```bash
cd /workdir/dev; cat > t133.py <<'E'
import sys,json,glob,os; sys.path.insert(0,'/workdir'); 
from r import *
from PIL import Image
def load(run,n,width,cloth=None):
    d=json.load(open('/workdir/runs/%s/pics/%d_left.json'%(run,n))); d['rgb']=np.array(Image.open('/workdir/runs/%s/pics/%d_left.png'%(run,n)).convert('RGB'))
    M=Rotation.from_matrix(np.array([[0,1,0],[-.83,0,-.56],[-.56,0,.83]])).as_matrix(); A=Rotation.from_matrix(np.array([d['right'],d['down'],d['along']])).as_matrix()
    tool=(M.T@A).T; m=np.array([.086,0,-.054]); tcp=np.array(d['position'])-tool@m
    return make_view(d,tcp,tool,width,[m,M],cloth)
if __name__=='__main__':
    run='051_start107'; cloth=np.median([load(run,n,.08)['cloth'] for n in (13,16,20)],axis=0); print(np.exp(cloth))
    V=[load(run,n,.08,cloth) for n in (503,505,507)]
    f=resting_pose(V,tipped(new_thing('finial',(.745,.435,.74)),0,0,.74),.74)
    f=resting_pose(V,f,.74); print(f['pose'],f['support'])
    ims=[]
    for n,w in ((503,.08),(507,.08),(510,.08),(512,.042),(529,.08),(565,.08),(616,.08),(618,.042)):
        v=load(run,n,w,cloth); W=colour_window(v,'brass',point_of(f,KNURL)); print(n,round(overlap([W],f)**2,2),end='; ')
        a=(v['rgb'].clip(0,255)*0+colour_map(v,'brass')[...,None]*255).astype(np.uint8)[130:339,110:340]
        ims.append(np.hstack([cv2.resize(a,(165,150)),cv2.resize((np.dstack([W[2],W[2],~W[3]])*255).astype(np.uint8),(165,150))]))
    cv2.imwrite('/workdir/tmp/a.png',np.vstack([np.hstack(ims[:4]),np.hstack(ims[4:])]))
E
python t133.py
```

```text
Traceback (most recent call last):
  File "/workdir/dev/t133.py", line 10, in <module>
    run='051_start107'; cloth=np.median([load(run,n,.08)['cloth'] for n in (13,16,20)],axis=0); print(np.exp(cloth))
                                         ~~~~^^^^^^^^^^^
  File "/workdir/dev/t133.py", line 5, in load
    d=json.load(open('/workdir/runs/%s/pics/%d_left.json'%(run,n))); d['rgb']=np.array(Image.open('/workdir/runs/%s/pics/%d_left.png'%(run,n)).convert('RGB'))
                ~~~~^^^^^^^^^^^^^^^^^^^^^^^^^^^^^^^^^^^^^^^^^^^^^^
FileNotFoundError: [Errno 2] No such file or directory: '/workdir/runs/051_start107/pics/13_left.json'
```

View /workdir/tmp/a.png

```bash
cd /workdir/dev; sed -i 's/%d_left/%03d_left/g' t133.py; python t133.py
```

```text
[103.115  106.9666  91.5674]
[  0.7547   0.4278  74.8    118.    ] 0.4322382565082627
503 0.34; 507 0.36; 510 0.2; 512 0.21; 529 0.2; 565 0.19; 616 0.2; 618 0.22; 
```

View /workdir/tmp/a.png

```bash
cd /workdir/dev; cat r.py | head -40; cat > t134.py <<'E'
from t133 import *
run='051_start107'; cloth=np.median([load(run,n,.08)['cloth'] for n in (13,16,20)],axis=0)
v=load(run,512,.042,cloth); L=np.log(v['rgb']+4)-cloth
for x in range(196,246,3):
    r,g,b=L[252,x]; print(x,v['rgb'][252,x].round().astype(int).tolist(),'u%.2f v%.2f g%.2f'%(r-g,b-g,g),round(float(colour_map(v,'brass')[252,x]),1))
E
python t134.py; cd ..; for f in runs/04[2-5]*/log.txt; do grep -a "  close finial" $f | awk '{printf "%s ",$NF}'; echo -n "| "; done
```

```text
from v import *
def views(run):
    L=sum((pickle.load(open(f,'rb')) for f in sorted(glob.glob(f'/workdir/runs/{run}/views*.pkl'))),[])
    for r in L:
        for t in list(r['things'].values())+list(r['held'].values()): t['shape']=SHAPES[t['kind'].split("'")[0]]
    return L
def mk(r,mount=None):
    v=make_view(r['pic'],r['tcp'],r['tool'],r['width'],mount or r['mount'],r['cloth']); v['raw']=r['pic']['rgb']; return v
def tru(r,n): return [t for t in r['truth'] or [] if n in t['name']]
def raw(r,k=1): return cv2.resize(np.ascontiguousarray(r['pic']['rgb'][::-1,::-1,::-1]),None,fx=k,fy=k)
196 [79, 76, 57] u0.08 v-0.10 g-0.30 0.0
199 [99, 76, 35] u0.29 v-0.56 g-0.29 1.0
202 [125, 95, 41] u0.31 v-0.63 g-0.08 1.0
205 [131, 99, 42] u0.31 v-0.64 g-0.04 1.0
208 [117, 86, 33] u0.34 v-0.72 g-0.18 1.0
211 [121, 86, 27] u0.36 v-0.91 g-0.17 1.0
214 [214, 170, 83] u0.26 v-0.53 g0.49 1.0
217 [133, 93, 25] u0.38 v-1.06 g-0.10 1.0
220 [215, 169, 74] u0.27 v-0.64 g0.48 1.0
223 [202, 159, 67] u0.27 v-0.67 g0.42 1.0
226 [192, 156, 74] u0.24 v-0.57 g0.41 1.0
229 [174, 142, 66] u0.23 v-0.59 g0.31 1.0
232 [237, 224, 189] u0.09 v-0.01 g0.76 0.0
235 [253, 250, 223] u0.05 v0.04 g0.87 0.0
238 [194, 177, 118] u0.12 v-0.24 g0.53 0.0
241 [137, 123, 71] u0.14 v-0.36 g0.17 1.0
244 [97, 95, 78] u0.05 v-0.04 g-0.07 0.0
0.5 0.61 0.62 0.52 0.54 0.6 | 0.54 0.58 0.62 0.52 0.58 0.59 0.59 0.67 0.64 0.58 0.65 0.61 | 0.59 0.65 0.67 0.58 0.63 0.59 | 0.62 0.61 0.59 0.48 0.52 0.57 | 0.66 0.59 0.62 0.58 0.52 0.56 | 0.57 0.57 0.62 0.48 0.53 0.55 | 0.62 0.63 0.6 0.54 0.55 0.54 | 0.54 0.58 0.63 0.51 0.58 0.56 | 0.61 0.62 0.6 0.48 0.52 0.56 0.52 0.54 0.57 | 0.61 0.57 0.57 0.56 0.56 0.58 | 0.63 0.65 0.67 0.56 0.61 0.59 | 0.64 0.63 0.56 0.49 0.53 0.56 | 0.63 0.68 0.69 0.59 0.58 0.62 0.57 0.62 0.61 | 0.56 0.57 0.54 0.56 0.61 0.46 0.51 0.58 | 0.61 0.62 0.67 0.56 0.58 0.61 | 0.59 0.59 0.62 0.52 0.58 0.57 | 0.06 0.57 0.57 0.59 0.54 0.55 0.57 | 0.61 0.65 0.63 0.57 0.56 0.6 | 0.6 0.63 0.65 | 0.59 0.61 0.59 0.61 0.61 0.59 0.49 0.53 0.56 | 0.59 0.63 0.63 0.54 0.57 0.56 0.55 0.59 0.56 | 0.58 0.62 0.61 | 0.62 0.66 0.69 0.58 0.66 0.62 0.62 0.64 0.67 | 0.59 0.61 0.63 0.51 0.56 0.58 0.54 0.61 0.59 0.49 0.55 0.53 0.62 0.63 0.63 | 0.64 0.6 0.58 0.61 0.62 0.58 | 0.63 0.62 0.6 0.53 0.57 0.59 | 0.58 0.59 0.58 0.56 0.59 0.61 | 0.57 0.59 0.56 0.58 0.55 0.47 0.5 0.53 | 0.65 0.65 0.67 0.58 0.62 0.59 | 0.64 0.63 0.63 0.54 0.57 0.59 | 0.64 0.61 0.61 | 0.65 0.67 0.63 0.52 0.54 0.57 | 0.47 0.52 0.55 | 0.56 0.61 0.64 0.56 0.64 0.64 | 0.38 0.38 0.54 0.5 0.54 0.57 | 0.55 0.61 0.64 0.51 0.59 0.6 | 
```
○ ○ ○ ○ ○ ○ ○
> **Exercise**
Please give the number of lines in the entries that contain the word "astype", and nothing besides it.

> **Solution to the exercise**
3